To understand whether and how men and women responded differently to bariatric surgery, we tested for significant interactions between time and sex, examining both linear and quadratic time terms. A linear interaction term indicates that men increased or decreased more than women averaging over all follow-up visits, while the quadratic interaction term indicates whether there was significant acceleration or deceleration in this trend (i.e., is there significant curvature in the response). We detected 11 significant linear interactions with six also showing significant quadratic interactions (Table 3
). All of these interactions indicated that men improved more than women over the study period with greater decreases in glucose and insulin loads, improved insulin sensitivity and beta-cell function and greater body mass and fat reduction. Significant quadratic interactions indicated that the deceleration or acceleration in response was more pronounced in men than women. For example, men’s response in mean insulin concentration curved more strongly (Figure 3
a), implying that men’s downward trend may have continued more durably than the deceleration in women’s response. However, this is a tentative conclusion that requires further follow-up to determine whether men’s greater improvement is sustained over a period longer than one year.
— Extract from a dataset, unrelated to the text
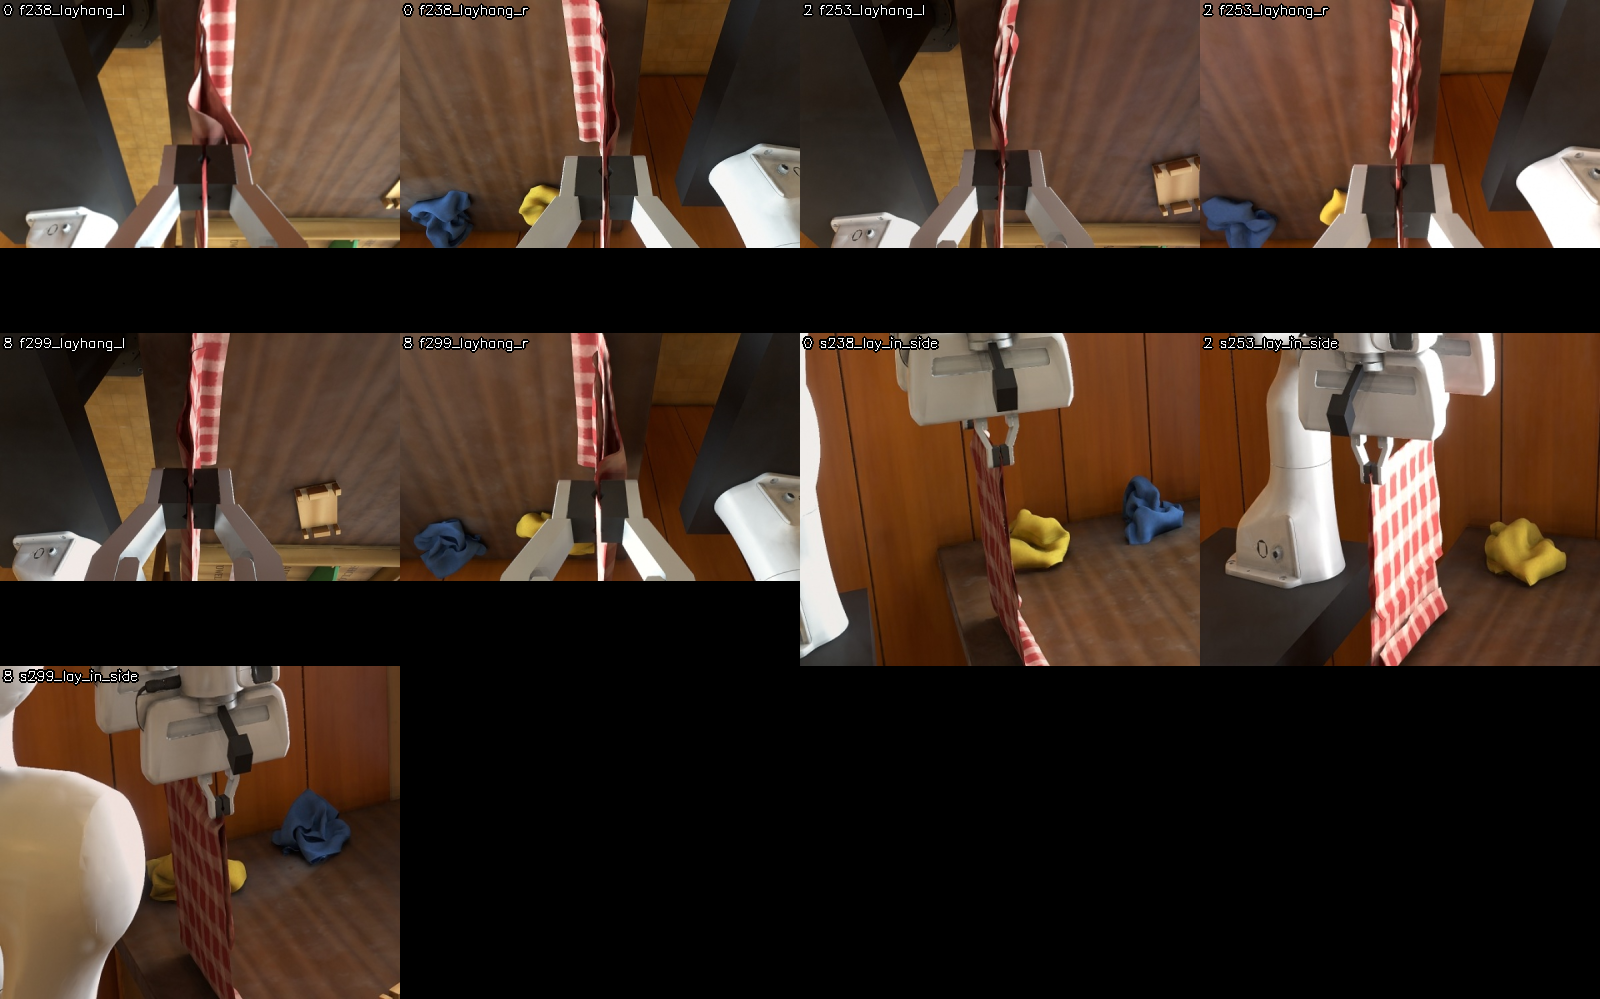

Another way to examine responses is to scale within individual patients and evaluate means from scaled differences (Figure 2
), and this showed remarkable divergence in the response of mean insulin and glucose concentration between men and women. Indeed, men showed much greater decreases in these means, although evaluating each timepoint individually within the four-point OGTT by the GLMM revealed a sex-specific effect only at 30′ (Table 3
). This is the most proximate measurement to the introduction of the oral glucose bolus to the patient, representing the peak glucose load experienced by the patient. Following bariatric surgery, men’s ability to clear this peak glucose apparently improved more than women’s, and this translated into an overall greater decrease in mean glucose load. Interestingly, there was no significant difference in HbA1c, which gauges average blood glucose levels over three months. Together, this shows that bariatric surgery may resolve men’s acute glucose derangement (occurring on the scale of minutes after glucose exposure) more than women’s, but that their longer-term responses may not be as divergent.
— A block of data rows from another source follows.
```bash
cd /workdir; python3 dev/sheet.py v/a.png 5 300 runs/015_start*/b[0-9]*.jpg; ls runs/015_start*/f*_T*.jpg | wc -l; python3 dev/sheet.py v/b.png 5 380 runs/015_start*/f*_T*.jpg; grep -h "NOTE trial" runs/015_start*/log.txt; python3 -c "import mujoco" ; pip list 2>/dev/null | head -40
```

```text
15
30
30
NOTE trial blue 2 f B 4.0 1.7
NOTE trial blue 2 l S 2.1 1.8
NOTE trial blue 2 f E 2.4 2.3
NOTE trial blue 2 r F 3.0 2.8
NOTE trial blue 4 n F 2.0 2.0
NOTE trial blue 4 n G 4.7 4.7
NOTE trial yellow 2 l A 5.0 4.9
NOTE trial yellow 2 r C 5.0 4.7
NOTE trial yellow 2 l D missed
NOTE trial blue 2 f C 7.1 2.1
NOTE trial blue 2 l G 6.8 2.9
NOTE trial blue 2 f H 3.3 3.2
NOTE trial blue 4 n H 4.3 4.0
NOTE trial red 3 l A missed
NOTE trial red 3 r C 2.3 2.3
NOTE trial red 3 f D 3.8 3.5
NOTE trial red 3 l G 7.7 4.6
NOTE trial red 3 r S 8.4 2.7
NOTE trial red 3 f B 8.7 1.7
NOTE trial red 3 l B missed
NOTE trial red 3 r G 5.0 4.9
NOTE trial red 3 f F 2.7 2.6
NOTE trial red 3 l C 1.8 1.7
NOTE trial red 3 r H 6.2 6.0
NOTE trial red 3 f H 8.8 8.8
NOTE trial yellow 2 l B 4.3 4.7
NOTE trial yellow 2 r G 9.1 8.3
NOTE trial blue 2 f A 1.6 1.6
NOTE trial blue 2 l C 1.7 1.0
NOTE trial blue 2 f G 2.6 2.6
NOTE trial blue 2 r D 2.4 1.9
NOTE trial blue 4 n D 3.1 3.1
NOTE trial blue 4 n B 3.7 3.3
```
There were several limitations to our study. Our patient cohort consisted entirely of Polish Caucasians, and was not large (n = 154). On the other hand, by limiting our sample to a specific national group we eliminated confounding variables that may covary with nationality. Similarly, there were relatively few patients with diabetes at baseline (n = 47, 31%), so that our analysis of sex-specific remission differences is not as robust as across-diagnosis analyses. Finally, our nutritional data are based upon self-reported food diaries analyzed by technicians and thus may suffer from the systematic biases of self-reported consumption. However, all subjects were educated by trained dieticians in how to maintain detailed, accurate, and unbiased diet diaries.